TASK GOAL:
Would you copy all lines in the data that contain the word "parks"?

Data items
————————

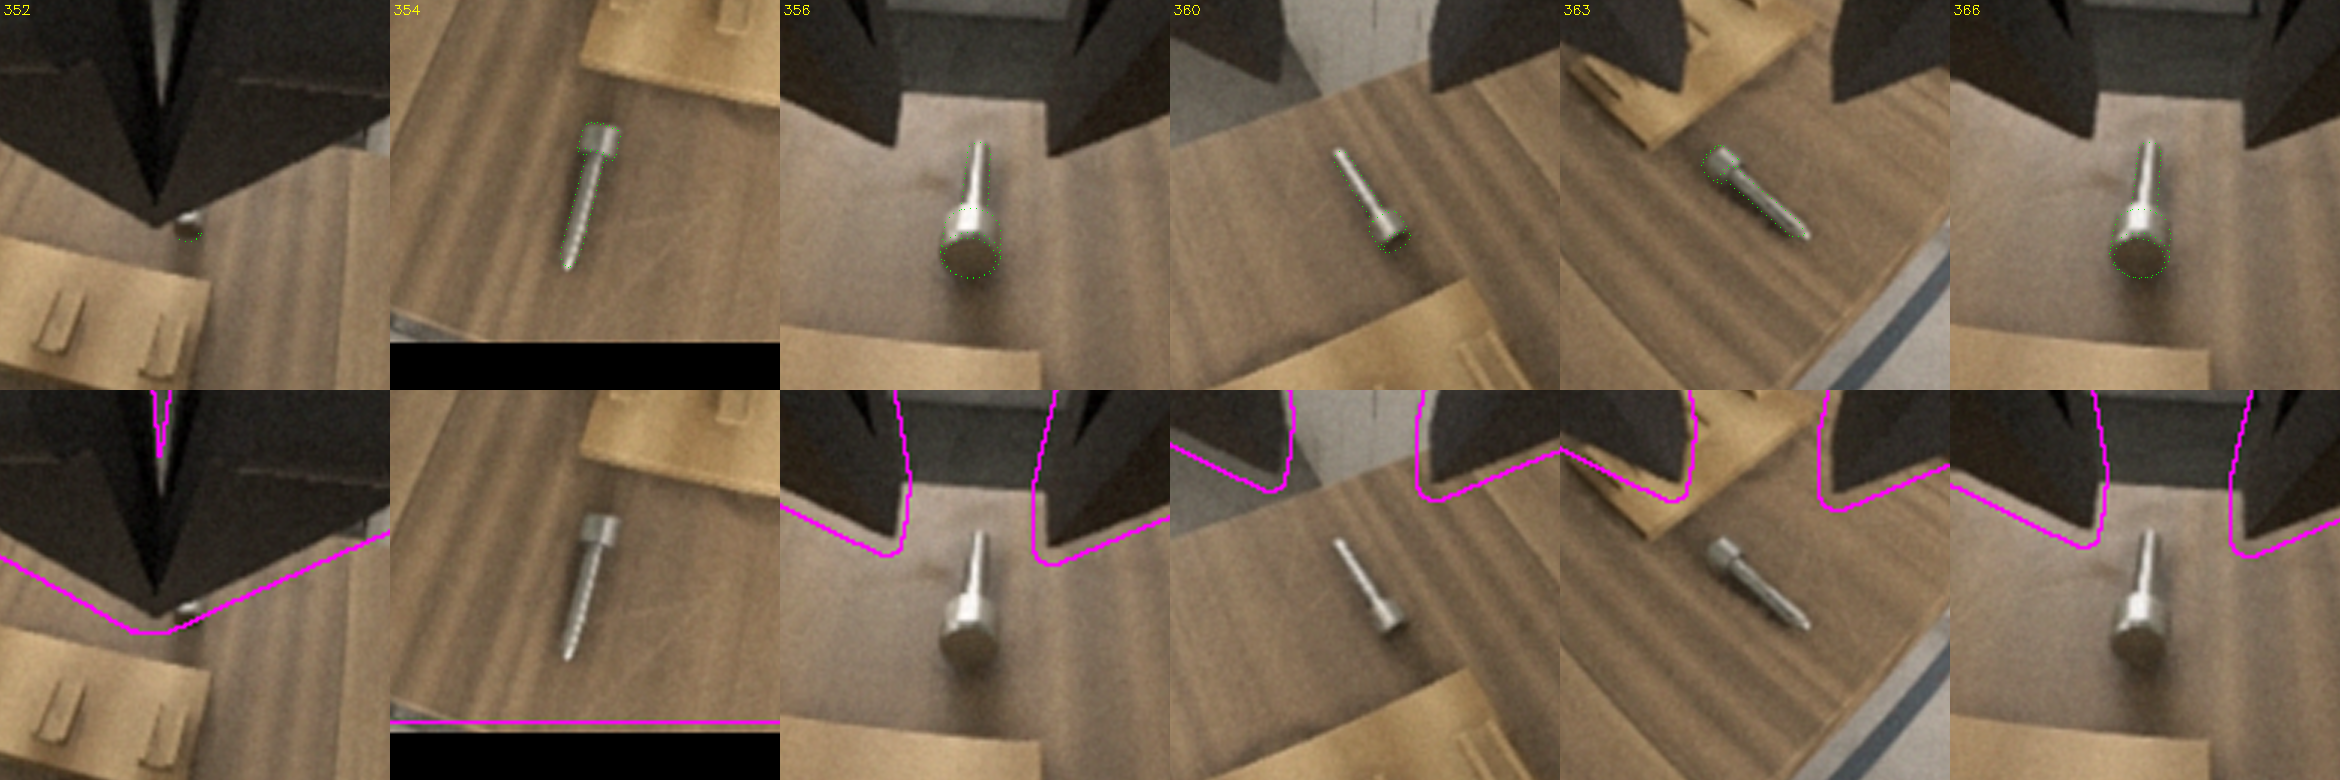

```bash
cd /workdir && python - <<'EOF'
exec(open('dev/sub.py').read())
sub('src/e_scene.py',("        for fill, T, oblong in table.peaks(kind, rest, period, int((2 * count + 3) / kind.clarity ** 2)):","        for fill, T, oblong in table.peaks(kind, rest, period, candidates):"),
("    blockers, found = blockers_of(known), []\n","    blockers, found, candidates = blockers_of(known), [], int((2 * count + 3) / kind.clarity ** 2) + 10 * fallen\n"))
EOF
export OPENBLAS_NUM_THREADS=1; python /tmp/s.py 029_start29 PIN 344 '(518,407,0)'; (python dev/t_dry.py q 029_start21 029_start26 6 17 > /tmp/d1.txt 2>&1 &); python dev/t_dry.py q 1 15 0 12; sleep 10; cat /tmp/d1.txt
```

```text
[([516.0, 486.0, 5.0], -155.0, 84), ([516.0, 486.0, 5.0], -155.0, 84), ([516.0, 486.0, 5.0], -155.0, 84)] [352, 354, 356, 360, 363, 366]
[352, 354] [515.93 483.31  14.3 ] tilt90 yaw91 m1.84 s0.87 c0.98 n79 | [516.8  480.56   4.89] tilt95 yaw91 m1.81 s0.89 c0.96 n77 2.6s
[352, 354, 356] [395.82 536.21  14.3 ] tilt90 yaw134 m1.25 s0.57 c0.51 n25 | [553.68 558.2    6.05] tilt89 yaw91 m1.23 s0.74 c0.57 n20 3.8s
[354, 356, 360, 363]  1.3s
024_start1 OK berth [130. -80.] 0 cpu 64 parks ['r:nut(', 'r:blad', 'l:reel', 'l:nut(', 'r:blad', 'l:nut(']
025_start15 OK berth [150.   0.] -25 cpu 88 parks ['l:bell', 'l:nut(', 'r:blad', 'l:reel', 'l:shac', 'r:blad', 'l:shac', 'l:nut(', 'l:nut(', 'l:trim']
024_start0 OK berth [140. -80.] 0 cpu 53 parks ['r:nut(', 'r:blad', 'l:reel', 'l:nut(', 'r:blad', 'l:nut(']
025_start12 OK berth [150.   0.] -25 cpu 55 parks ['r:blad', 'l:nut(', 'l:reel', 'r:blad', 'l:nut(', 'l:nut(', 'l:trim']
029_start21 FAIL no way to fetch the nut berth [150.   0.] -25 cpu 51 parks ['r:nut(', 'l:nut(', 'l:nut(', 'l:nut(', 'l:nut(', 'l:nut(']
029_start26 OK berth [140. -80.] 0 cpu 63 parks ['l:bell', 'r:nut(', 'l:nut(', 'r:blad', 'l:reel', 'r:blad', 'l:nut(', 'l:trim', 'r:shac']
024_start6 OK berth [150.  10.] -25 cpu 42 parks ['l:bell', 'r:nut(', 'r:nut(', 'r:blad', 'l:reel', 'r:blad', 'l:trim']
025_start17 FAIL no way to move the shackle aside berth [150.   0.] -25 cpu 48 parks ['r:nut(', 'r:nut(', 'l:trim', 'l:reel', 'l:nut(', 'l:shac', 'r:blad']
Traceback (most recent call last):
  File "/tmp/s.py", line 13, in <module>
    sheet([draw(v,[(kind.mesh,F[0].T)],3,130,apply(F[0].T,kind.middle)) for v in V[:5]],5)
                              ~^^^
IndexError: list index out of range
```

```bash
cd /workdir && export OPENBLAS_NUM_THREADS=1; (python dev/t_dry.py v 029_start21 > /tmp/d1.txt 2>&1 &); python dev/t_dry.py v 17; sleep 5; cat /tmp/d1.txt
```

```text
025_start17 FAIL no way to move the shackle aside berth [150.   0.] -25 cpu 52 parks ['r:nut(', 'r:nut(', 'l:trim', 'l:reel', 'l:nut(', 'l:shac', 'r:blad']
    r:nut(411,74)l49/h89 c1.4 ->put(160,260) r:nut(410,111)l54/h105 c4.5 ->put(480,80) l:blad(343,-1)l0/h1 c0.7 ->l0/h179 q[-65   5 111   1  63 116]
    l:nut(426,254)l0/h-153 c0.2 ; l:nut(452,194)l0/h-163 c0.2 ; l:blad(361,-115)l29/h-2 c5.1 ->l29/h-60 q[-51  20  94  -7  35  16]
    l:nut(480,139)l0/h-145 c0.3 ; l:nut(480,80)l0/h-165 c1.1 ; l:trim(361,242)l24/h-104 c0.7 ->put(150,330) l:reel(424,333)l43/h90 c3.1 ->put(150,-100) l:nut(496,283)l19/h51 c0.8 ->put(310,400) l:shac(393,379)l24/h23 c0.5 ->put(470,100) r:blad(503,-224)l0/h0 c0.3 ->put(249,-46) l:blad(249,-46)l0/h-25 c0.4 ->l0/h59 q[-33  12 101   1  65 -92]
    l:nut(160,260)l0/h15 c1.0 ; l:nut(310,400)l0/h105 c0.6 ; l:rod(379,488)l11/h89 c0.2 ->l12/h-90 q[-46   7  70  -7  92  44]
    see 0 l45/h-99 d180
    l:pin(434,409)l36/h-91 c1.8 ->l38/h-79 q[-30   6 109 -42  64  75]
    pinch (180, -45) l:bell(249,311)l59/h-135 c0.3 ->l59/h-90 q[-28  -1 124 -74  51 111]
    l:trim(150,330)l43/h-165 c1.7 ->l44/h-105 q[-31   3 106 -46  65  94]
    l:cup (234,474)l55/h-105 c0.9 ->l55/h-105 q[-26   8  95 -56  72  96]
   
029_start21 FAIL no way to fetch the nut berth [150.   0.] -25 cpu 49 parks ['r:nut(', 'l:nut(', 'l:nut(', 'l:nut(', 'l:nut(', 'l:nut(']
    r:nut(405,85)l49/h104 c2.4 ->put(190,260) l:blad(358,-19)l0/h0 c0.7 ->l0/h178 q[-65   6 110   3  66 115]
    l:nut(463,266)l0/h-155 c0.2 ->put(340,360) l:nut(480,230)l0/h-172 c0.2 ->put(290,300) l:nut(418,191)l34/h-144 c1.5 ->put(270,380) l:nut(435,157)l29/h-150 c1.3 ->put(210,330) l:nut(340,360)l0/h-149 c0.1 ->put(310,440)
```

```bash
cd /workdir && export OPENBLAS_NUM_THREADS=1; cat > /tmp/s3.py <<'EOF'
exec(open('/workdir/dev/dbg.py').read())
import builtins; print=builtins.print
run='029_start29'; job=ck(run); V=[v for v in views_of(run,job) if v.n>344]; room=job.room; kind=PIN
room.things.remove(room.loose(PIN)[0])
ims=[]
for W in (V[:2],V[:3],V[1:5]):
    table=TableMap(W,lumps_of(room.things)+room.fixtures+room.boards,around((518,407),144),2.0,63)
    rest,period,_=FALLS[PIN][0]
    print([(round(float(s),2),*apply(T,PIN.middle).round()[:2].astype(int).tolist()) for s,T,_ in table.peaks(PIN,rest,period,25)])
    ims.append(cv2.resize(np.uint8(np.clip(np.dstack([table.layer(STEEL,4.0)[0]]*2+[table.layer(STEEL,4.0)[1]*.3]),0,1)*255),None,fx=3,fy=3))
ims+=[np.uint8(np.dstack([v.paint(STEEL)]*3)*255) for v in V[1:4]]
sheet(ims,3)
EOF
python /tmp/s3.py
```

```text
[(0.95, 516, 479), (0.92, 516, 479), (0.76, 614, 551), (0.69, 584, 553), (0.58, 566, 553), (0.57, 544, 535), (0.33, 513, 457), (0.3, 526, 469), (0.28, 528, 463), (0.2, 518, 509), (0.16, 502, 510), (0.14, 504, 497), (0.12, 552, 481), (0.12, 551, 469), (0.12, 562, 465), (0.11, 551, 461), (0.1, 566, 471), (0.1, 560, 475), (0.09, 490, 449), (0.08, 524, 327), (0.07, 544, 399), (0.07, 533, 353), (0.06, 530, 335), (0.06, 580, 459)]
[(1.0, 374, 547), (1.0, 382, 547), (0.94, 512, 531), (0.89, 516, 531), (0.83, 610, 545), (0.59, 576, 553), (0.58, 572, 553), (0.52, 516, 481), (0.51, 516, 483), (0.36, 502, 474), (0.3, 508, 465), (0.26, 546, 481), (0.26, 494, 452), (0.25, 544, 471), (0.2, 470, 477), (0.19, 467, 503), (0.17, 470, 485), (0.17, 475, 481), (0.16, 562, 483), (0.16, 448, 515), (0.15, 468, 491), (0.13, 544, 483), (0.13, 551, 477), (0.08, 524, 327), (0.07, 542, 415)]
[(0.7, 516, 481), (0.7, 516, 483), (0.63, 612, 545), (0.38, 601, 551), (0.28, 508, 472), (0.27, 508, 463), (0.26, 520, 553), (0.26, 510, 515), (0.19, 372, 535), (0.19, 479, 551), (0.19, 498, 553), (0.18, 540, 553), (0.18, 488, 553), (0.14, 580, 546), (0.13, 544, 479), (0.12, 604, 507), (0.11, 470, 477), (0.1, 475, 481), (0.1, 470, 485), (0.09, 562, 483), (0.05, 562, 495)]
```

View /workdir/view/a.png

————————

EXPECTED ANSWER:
024_start1 OK berth [130. -80.] 0 cpu 64 parks ['r:nut(', 'r:blad', 'l:reel', 'l:nut(', 'r:blad', 'l:nut(']
025_start15 OK berth [150.   0.] -25 cpu 88 parks ['l:bell', 'l:nut(', 'r:blad', 'l:reel', 'l:shac', 'r:blad', 'l:shac', 'l:nut(', 'l:nut(', 'l:trim']
024_start0 OK berth [140. -80.] 0 cpu 53 parks ['r:nut(', 'r:blad', 'l:reel', 'l:nut(', 'r:blad', 'l:nut(']
025_start12 OK berth [150.   0.] -25 cpu 55 parks ['r:blad', 'l:nut(', 'l:reel', 'r:blad', 'l:nut(', 'l:nut(', 'l:trim']
029_start21 FAIL no way to fetch the nut berth [150.   0.] -25 cpu 51 parks ['r:nut(', 'l:nut(', 'l:nut(', 'l:nut(', 'l:nut(', 'l:nut(']
029_start26 OK berth [140. -80.] 0 cpu 63 parks ['l:bell', 'r:nut(', 'l:nut(', 'r:blad', 'l:reel', 'r:blad', 'l:nut(', 'l:trim', 'r:shac']
024_start6 OK berth [150.  10.] -25 cpu 42 parks ['l:bell', 'r:nut(', 'r:nut(', 'r:blad', 'l:reel', 'r:blad', 'l:trim']
025_start17 FAIL no way to move the shackle aside berth [150.   0.] -25 cpu 48 parks ['r:nut(', 'r:nut(', 'l:trim', 'l:reel', 'l:nut(', 'l:shac', 'r:blad']
025_start17 FAIL no way to move the shackle aside berth [150.   0.] -25 cpu 52 parks ['r:nut(', 'r:nut(', 'l:trim', 'l:reel', 'l:nut(', 'l:shac', 'r:blad']
029_start21 FAIL no way to fetch the nut berth [150.   0.] -25 cpu 49 parks ['r:nut(', 'l:nut(', 'l:nut(', 'l:nut(', 'l:nut(', 'l:nut(']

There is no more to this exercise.